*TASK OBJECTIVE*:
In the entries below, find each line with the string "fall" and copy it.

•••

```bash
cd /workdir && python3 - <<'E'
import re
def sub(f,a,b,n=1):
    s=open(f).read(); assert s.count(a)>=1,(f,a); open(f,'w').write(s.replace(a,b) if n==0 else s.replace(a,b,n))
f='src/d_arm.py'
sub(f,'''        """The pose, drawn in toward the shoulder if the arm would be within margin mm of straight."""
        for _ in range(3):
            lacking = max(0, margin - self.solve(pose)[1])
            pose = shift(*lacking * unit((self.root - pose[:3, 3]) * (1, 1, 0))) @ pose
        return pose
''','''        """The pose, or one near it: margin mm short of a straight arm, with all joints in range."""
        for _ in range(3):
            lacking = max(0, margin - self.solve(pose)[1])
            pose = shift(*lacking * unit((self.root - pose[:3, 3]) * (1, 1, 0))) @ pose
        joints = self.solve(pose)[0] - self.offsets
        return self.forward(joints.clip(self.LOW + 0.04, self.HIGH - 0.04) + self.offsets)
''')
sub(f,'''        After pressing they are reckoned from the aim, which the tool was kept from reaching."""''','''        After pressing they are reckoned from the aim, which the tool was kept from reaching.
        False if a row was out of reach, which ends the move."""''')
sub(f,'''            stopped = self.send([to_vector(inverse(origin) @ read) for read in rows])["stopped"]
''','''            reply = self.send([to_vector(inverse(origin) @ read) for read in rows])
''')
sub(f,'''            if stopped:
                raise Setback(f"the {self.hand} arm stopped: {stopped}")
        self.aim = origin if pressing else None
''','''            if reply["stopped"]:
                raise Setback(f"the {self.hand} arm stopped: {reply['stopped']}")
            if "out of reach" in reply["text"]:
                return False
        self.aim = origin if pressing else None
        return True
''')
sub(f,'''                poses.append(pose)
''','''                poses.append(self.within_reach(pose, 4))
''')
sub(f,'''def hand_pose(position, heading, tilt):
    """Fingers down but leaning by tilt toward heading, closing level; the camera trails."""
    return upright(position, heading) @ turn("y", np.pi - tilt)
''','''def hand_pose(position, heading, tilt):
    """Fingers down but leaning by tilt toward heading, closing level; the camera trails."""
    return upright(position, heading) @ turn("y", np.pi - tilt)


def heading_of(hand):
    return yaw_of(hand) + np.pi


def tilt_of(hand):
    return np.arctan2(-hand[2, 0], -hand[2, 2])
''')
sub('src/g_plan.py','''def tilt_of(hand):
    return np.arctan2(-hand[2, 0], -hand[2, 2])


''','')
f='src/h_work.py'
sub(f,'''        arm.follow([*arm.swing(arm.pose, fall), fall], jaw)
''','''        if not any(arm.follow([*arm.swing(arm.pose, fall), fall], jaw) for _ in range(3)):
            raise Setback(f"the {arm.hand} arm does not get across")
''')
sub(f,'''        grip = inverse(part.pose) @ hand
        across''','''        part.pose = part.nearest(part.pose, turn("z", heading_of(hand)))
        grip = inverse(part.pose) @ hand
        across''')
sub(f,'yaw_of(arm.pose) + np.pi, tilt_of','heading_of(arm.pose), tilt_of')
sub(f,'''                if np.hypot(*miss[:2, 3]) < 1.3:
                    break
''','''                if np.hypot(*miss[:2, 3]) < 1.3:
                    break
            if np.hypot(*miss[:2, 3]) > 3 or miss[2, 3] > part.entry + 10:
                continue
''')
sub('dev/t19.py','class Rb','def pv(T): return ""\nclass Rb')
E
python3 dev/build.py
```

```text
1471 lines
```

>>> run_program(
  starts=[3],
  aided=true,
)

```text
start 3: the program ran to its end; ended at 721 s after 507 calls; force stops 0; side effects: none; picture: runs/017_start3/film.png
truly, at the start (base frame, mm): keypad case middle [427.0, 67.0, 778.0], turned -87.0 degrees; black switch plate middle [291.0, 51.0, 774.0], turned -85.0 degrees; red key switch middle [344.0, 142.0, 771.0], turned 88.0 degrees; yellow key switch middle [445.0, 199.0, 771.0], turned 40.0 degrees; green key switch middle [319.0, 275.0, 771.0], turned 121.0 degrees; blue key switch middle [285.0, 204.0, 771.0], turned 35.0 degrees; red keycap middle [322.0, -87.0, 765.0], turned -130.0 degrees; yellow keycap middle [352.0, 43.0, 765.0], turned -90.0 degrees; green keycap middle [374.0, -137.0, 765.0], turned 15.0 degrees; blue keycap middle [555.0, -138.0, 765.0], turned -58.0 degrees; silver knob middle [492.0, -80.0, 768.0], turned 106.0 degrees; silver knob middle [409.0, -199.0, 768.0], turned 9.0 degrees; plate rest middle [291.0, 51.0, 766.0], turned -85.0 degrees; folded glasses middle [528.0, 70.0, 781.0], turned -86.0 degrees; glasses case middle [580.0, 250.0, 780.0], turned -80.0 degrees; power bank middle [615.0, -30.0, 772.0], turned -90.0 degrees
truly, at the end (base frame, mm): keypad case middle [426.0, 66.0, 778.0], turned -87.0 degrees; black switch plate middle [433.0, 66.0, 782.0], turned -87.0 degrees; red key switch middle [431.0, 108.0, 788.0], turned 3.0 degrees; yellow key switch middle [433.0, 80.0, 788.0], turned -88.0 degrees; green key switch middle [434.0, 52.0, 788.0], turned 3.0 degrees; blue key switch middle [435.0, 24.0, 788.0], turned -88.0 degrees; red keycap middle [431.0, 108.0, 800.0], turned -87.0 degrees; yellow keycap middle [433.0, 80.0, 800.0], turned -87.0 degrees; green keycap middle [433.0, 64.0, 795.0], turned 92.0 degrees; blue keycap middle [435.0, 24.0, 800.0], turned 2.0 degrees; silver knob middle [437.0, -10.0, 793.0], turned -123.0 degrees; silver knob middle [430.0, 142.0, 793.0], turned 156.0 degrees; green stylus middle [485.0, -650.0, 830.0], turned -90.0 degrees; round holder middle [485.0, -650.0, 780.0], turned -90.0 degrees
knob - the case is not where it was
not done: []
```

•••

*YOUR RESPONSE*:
sub(f,'''        arm.follow([*arm.swing(arm.pose, fall), fall], jaw)
''','''        if not any(arm.follow([*arm.swing(arm.pose, fall), fall], jaw) for _ in range(3)):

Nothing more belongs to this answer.